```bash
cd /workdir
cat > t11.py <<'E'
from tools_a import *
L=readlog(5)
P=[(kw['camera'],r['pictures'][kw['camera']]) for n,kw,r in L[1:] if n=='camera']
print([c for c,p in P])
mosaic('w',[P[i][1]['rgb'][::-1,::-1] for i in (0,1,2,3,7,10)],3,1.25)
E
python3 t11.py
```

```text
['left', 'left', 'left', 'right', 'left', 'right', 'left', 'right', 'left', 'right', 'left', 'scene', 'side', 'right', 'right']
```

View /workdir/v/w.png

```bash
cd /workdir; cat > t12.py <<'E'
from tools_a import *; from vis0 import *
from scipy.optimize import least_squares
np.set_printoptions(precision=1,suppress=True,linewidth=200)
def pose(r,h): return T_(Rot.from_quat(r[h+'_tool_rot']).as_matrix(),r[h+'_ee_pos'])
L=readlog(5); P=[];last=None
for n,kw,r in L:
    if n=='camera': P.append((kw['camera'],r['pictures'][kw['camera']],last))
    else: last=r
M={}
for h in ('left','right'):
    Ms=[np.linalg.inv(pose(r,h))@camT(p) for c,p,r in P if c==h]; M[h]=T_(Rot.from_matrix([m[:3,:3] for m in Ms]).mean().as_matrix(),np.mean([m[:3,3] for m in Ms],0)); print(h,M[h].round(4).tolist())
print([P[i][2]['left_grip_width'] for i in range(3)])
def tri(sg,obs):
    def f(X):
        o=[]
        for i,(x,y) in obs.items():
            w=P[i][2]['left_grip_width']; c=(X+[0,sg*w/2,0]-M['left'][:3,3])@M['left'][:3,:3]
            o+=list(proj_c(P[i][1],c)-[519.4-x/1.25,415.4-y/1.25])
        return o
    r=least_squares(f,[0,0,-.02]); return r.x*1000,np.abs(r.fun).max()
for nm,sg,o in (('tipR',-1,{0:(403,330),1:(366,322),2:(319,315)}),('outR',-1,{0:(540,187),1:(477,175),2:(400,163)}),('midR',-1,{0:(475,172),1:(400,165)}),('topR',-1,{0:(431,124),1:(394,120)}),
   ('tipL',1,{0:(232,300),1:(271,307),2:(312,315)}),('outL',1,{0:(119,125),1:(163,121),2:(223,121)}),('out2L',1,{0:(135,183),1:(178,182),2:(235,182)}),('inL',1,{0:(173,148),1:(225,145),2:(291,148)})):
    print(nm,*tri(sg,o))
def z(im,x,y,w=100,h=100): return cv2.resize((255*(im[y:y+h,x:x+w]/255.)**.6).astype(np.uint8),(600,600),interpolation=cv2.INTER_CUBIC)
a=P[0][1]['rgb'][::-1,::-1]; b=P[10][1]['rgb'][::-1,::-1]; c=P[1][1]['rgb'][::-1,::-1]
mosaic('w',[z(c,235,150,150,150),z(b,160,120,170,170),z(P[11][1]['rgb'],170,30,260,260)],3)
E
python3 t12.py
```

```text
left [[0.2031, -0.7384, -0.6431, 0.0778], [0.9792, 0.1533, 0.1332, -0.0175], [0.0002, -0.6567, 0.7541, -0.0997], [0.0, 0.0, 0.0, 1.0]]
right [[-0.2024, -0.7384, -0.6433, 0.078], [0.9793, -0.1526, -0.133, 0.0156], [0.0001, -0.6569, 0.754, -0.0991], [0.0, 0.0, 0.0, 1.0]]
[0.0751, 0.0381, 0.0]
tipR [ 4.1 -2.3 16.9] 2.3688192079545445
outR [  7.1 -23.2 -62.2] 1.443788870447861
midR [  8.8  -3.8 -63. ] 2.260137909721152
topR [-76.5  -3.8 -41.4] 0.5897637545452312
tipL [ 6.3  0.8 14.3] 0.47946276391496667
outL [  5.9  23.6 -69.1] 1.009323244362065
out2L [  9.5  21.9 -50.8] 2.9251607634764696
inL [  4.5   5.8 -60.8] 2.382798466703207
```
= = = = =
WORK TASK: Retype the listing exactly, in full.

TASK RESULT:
```bash
cd /workdir
cat > t11.py <<'E'
from tools_a import *
L=readlog(5)
P=[(kw['camera'],r['pictures'][kw['camera']]) for n,kw,r in L[1:] if n=='camera']
print([c for c,p in P])
mosaic('w',[P[i][1]['rgb'][::-1,::-1] for i in (0,1,2,3,7,10)],3,1.25)
E
python3 t11.py
```

```text
['left', 'left', 'left', 'right', 'left', 'right', 'left', 'right', 'left', 'right', 'left', 'scene', 'side', 'right', 'right']
```

View /workdir/v/w.png

```bash
cd /workdir; cat > t12.py <<'E'
from tools_a import *; from vis0 import *
from scipy.optimize import least_squares
np.set_printoptions(precision=1,suppress=True,linewidth=200)
def pose(r,h): return T_(Rot.from_quat(r[h+'_tool_rot']).as_matrix(),r[h+'_ee_pos'])
L=readlog(5); P=[];last=None
for n,kw,r in L:
    if n=='camera': P.append((kw['camera'],r['pictures'][kw['camera']],last))
    else: last=r
M={}
for h in ('left','right'):
    Ms=[np.linalg.inv(pose(r,h))@camT(p) for c,p,r in P if c==h]; M[h]=T_(Rot.from_matrix([m[:3,:3] for m in Ms]).mean().as_matrix(),np.mean([m[:3,3] for m in Ms],0)); print(h,M[h].round(4).tolist())
print([P[i][2]['left_grip_width'] for i in range(3)])
def tri(sg,obs):
    def f(X):
        o=[]
        for i,(x,y) in obs.items():
            w=P[i][2]['left_grip_width']; c=(X+[0,sg*w/2,0]-M['left'][:3,3])@M['left'][:3,:3]
            o+=list(proj_c(P[i][1],c)-[519.4-x/1.25,415.4-y/1.25])
        return o
    r=least_squares(f,[0,0,-.02]); return r.x*1000,np.abs(r.fun).max()
for nm,sg,o in (('tipR',-1,{0:(403,330),1:(366,322),2:(319,315)}),('outR',-1,{0:(540,187),1:(477,175),2:(400,163)}),('midR',-1,{0:(475,172),1:(400,165)}),('topR',-1,{0:(431,124),1:(394,120)}),
   ('tipL',1,{0:(232,300),1:(271,307),2:(312,315)}),('outL',1,{0:(119,125),1:(163,121),2:(223,121)}),('out2L',1,{0:(135,183),1:(178,182),2:(235,182)}),('inL',1,{0:(173,148),1:(225,145),2:(291,148)})):
    print(nm,*tri(sg,o))
def z(im,x,y,w=100,h=100): return cv2.resize((255*(im[y:y+h,x:x+w]/255.)**.6).astype(np.uint8),(600,600),interpolation=cv2.INTER_CUBIC)
a=P[0][1]['rgb'][::-1,::-1]; b=P[10][1]['rgb'][::-1,::-1]; c=P[1][1]['rgb'][::-1,::-1]
mosaic('w',[z(c,235,150,150,150),z(b,160,120,170,170),z(P[11][1]['rgb'],170,30,260,260)],3)
E
python3 t12.py
```

```text
left [[0.2031, -0.7384, -0.6431, 0.0778], [0.9792, 0.1533, 0.1332, -0.0175], [0.0002, -0.6567, 0.7541, -0.0997], [0.0, 0.0, 0.0, 1.0]]
right [[-0.2024, -0.7384, -0.6433, 0.078], [0.9793, -0.1526, -0.133, 0.0156], [0.0001, -0.6569, 0.754, -0.0991], [0.0, 0.0, 0.0, 1.0]]
[0.0751, 0.0381, 0.0]
tipR [ 4.1 -2.3 16.9] 2.3688192079545445
outR [  7.1 -23.2 -62.2] 1.443788870447861
midR [  8.8  -3.8 -63. ] 2.260137909721152
topR [-76.5  -3.8 -41.4] 0.5897637545452312
tipL [ 6.3  0.8 14.3] 0.47946276391496667
outL [  5.9  23.6 -69.1] 1.009323244362065
out2L [  9.5  21.9 -50.8] 2.9251607634764696
inL [  4.5   5.8 -60.8] 2.382798466703207
```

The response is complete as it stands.